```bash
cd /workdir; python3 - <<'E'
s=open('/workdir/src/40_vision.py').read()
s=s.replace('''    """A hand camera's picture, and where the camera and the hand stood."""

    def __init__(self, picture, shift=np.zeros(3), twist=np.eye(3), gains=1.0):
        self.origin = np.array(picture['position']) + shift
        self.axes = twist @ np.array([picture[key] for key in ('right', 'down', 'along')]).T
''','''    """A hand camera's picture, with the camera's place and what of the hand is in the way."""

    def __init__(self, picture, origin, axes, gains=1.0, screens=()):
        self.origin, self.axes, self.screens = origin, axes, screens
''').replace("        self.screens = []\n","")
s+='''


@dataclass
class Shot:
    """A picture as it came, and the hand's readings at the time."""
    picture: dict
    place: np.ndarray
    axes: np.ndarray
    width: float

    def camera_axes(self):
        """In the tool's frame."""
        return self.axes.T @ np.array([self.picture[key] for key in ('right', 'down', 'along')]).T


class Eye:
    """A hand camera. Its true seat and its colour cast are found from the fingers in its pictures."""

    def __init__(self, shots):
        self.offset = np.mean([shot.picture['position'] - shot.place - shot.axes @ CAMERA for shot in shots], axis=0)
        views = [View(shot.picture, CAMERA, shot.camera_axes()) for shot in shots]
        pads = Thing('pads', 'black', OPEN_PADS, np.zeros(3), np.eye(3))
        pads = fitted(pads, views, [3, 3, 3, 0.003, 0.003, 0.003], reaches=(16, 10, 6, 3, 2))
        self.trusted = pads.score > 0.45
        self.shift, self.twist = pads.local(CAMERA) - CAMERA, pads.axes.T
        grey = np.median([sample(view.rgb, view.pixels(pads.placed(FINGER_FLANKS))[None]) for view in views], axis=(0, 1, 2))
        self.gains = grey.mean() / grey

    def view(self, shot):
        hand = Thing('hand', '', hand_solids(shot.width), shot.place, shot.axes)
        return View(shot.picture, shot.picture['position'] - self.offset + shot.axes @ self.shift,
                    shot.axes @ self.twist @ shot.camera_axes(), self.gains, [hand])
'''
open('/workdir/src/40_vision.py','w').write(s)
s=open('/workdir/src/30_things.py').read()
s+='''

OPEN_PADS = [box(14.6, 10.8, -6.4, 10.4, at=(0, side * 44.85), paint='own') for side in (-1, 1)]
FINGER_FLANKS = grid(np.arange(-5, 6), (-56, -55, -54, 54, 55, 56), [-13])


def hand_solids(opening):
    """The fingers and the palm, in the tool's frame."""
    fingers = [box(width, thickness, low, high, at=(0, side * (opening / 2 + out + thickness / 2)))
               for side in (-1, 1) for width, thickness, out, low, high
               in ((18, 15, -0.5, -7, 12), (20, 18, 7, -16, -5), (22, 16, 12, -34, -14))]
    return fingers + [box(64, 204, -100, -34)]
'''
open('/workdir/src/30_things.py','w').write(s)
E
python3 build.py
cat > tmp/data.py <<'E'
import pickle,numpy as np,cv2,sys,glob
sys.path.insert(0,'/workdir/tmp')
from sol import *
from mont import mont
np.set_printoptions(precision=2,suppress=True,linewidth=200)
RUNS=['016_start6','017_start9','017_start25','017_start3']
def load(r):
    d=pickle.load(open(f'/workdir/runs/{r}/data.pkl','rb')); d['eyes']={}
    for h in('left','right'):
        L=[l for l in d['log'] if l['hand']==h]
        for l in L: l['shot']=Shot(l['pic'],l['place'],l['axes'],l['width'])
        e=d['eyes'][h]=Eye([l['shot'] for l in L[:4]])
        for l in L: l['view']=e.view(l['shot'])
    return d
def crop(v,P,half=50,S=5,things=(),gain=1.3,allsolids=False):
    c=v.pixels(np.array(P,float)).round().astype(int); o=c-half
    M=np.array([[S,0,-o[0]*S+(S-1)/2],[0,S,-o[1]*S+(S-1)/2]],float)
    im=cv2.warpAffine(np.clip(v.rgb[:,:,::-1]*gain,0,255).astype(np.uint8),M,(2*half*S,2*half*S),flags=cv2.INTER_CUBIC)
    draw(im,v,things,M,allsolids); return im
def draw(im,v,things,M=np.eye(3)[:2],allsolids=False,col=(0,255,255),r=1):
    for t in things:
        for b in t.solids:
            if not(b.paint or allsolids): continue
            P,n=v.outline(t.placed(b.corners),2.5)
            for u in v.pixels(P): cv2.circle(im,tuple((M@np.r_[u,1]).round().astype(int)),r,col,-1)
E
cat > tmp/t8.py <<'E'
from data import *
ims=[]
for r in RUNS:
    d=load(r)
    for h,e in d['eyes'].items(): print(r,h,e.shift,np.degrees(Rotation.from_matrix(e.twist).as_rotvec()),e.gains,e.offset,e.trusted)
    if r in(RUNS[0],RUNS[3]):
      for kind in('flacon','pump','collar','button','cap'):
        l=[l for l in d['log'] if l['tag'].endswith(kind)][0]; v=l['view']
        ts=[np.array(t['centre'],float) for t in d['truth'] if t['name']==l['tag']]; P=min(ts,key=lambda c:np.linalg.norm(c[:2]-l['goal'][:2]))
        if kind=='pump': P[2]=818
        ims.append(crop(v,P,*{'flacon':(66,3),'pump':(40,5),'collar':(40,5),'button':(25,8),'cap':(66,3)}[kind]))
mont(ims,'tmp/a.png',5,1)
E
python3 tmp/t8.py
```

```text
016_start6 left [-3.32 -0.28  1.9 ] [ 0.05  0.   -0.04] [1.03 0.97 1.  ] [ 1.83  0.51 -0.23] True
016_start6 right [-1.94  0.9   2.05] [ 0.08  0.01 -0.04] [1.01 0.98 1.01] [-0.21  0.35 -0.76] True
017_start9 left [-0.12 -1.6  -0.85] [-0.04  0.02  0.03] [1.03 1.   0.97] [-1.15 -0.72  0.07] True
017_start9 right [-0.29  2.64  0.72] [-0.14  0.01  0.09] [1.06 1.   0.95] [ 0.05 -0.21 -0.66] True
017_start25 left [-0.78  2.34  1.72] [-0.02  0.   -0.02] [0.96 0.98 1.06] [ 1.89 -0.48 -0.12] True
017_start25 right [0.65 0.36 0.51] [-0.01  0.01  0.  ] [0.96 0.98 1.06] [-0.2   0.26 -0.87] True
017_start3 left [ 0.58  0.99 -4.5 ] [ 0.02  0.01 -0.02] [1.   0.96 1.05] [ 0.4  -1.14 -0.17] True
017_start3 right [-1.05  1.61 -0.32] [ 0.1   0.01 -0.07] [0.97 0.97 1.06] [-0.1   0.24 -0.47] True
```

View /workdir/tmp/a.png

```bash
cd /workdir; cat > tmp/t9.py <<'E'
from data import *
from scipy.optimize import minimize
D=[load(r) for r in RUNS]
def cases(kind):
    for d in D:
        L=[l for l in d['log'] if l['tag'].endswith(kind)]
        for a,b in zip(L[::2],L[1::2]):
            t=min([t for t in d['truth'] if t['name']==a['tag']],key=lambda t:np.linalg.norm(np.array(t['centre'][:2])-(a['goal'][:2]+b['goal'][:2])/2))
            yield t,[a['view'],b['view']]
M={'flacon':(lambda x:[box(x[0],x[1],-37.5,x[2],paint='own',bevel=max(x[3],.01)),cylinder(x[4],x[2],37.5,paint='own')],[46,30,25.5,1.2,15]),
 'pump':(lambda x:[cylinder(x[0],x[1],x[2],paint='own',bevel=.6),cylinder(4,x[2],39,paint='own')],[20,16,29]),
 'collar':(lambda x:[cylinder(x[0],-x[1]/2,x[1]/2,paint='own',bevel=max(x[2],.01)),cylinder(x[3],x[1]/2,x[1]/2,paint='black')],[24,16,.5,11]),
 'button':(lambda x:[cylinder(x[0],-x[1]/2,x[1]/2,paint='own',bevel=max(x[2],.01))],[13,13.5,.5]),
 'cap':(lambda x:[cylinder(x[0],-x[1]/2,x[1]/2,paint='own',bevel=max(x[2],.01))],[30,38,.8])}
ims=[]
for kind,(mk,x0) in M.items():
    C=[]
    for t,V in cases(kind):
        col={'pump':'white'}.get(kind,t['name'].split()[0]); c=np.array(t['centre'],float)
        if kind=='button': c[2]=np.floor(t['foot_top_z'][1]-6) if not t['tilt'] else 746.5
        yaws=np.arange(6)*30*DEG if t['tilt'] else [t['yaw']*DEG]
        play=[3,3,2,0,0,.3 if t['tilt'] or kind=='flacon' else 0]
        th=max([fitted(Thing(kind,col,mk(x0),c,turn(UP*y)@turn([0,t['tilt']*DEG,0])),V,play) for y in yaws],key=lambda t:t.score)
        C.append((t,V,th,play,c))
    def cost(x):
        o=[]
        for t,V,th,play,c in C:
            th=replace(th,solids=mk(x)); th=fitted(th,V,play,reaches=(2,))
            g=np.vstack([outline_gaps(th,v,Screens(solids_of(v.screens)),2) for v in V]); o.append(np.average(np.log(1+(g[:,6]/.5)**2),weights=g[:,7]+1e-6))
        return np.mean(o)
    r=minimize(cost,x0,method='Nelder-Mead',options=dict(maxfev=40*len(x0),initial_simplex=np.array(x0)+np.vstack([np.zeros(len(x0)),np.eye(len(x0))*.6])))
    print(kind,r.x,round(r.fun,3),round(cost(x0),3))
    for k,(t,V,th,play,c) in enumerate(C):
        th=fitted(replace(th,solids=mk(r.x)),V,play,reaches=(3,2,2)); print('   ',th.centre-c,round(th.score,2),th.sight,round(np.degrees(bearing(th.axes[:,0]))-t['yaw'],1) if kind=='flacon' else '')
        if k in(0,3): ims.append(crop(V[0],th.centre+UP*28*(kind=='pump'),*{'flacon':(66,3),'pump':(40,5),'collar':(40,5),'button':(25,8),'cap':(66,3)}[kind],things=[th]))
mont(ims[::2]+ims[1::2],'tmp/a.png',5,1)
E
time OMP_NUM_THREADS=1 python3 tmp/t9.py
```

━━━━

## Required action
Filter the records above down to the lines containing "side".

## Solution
OPEN_PADS = [box(14.6, 10.8, -6.4, 10.4, at=(0, side * 44.85), paint='own') for side in (-1, 1)]
    fingers = [box(width, thickness, low, high, at=(0, side * (opening / 2 + out + thickness / 2)))
               for side in (-1, 1) for width, thickness, out, low, high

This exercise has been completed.